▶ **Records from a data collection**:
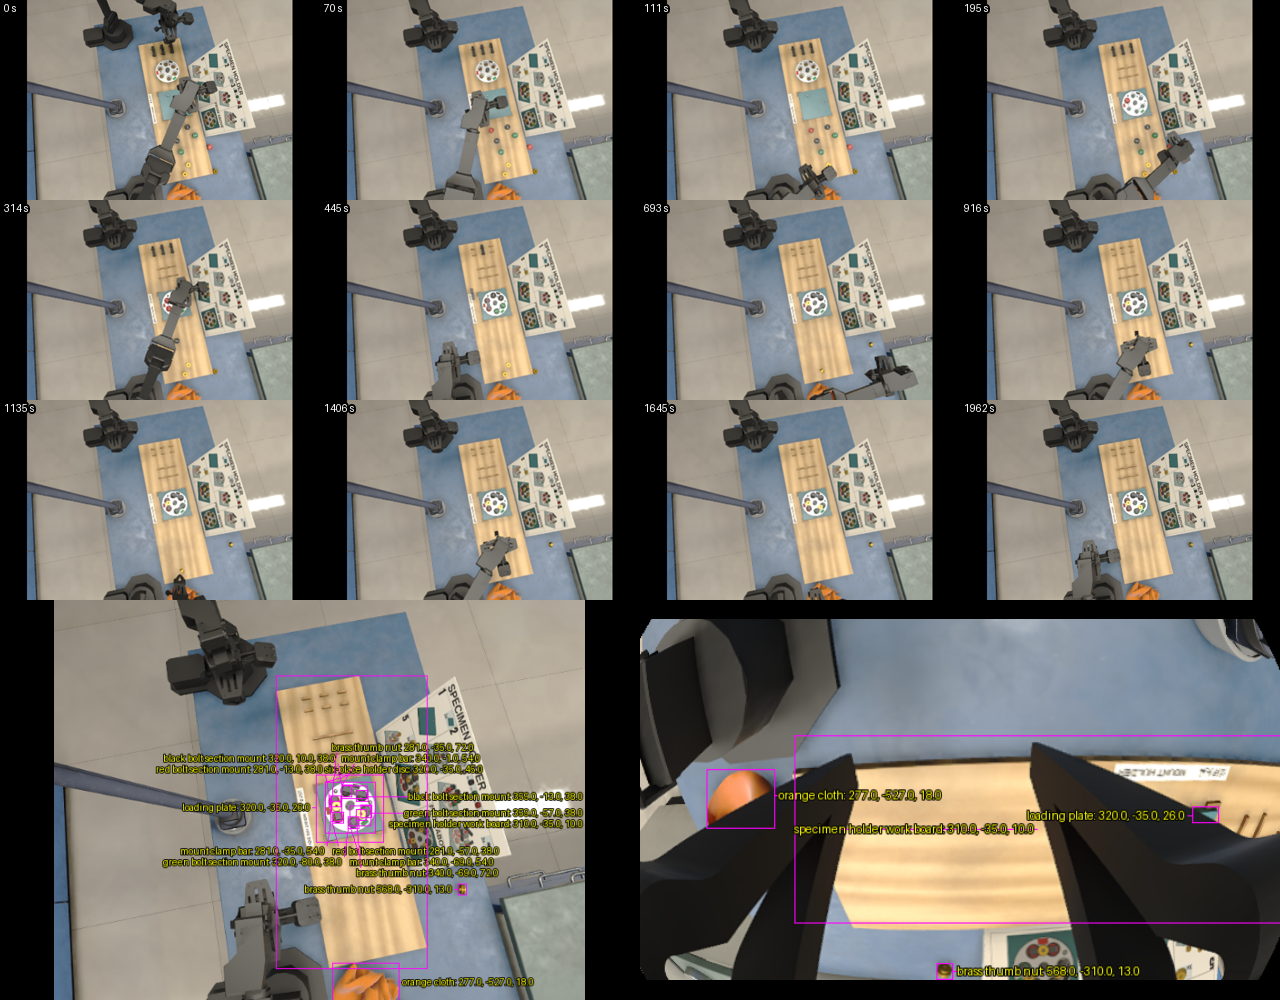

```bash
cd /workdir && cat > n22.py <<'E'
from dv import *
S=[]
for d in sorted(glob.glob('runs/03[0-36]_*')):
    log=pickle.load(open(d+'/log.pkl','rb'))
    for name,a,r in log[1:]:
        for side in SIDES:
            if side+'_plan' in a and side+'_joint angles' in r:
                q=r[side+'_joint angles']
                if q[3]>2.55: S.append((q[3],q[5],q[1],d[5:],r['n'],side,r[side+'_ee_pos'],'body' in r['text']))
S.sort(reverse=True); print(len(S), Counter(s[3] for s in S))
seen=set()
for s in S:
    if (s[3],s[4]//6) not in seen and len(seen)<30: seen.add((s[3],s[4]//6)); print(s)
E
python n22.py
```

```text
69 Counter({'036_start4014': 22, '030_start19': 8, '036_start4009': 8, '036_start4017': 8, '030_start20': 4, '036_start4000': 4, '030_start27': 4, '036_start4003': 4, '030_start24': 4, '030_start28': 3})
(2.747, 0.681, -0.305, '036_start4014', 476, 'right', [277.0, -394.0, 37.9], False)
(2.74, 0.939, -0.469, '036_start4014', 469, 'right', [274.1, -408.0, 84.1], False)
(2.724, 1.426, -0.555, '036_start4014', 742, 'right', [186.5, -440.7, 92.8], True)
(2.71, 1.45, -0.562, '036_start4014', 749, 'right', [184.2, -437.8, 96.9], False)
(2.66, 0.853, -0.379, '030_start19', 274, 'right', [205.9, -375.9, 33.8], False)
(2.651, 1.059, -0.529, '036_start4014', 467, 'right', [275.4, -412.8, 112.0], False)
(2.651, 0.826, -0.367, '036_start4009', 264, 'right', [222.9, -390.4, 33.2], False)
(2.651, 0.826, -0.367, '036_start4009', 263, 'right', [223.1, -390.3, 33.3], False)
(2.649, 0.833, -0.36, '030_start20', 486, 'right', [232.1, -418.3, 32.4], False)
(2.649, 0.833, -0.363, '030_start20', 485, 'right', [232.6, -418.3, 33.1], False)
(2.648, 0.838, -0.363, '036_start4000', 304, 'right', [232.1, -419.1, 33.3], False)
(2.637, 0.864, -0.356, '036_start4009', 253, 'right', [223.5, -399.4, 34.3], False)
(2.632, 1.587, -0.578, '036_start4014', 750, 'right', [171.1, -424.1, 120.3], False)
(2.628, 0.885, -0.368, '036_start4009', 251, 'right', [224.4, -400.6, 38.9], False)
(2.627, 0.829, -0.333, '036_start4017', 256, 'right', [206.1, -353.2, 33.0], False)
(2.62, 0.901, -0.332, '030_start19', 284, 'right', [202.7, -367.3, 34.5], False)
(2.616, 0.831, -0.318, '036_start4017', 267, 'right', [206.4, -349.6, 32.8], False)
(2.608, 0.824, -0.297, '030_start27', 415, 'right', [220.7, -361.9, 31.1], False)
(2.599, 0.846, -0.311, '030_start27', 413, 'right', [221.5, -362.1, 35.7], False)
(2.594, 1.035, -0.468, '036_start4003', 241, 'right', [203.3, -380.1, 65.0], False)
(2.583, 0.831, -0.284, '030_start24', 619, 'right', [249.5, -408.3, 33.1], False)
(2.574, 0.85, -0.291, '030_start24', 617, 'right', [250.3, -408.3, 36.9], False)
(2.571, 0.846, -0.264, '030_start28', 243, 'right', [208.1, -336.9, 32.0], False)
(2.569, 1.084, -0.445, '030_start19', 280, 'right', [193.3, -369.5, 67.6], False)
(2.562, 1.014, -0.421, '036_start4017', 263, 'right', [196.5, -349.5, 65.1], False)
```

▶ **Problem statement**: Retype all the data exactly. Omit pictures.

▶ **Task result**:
```bash
cd /workdir && cat > n22.py <<'E'
from dv import *
S=[]
for d in sorted(glob.glob('runs/03[0-36]_*')):
    log=pickle.load(open(d+'/log.pkl','rb'))
    for name,a,r in log[1:]:
        for side in SIDES:
            if side+'_plan' in a and side+'_joint angles' in r:
                q=r[side+'_joint angles']
                if q[3]>2.55: S.append((q[3],q[5],q[1],d[5:],r['n'],side,r[side+'_ee_pos'],'body' in r['text']))
S.sort(reverse=True); print(len(S), Counter(s[3] for s in S))
seen=set()
for s in S:
    if (s[3],s[4]//6) not in seen and len(seen)<30: seen.add((s[3],s[4]//6)); print(s)
E
python n22.py
```

```text
69 Counter({'036_start4014': 22, '030_start19': 8, '036_start4009': 8, '036_start4017': 8, '030_start20': 4, '036_start4000': 4, '030_start27': 4, '036_start4003': 4, '030_start24': 4, '030_start28': 3})
(2.747, 0.681, -0.305, '036_start4014', 476, 'right', [277.0, -394.0, 37.9], False)
(2.74, 0.939, -0.469, '036_start4014', 469, 'right', [274.1, -408.0, 84.1], False)
(2.724, 1.426, -0.555, '036_start4014', 742, 'right', [186.5, -440.7, 92.8], True)
(2.71, 1.45, -0.562, '036_start4014', 749, 'right', [184.2, -437.8, 96.9], False)
(2.66, 0.853, -0.379, '030_start19', 274, 'right', [205.9, -375.9, 33.8], False)
(2.651, 1.059, -0.529, '036_start4014', 467, 'right', [275.4, -412.8, 112.0], False)
(2.651, 0.826, -0.367, '036_start4009', 264, 'right', [222.9, -390.4, 33.2], False)
(2.651, 0.826, -0.367, '036_start4009', 263, 'right', [223.1, -390.3, 33.3], False)
(2.649, 0.833, -0.36, '030_start20', 486, 'right', [232.1, -418.3, 32.4], False)
(2.649, 0.833, -0.363, '030_start20', 485, 'right', [232.6, -418.3, 33.1], False)
(2.648, 0.838, -0.363, '036_start4000', 304, 'right', [232.1, -419.1, 33.3], False)
(2.637, 0.864, -0.356, '036_start4009', 253, 'right', [223.5, -399.4, 34.3], False)
(2.632, 1.587, -0.578, '036_start4014', 750, 'right', [171.1, -424.1, 120.3], False)
(2.628, 0.885, -0.368, '036_start4009', 251, 'right', [224.4, -400.6, 38.9], False)
(2.627, 0.829, -0.333, '036_start4017', 256, 'right', [206.1, -353.2, 33.0], False)
(2.62, 0.901, -0.332, '030_start19', 284, 'right', [202.7, -367.3, 34.5], False)
(2.616, 0.831, -0.318, '036_start4017', 267, 'right', [206.4, -349.6, 32.8], False)
(2.608, 0.824, -0.297, '030_start27', 415, 'right', [220.7, -361.9, 31.1], False)
(2.599, 0.846, -0.311, '030_start27', 413, 'right', [221.5, -362.1, 35.7], False)
(2.594, 1.035, -0.468, '036_start4003', 241, 'right', [203.3, -380.1, 65.0], False)
(2.583, 0.831, -0.284, '030_start24', 619, 'right', [249.5, -408.3, 33.1], False)
(2.574, 0.85, -0.291, '030_start24', 617, 'right', [250.3, -408.3, 36.9], False)
(2.571, 0.846, -0.264, '030_start28', 243, 'right', [208.1, -336.9, 32.0], False)
(2.569, 1.084, -0.445, '030_start19', 280, 'right', [193.3, -369.5, 67.6], False)
(2.562, 1.014, -0.421, '036_start4017', 263, 'right', [196.5, -349.5, 65.1], False)
```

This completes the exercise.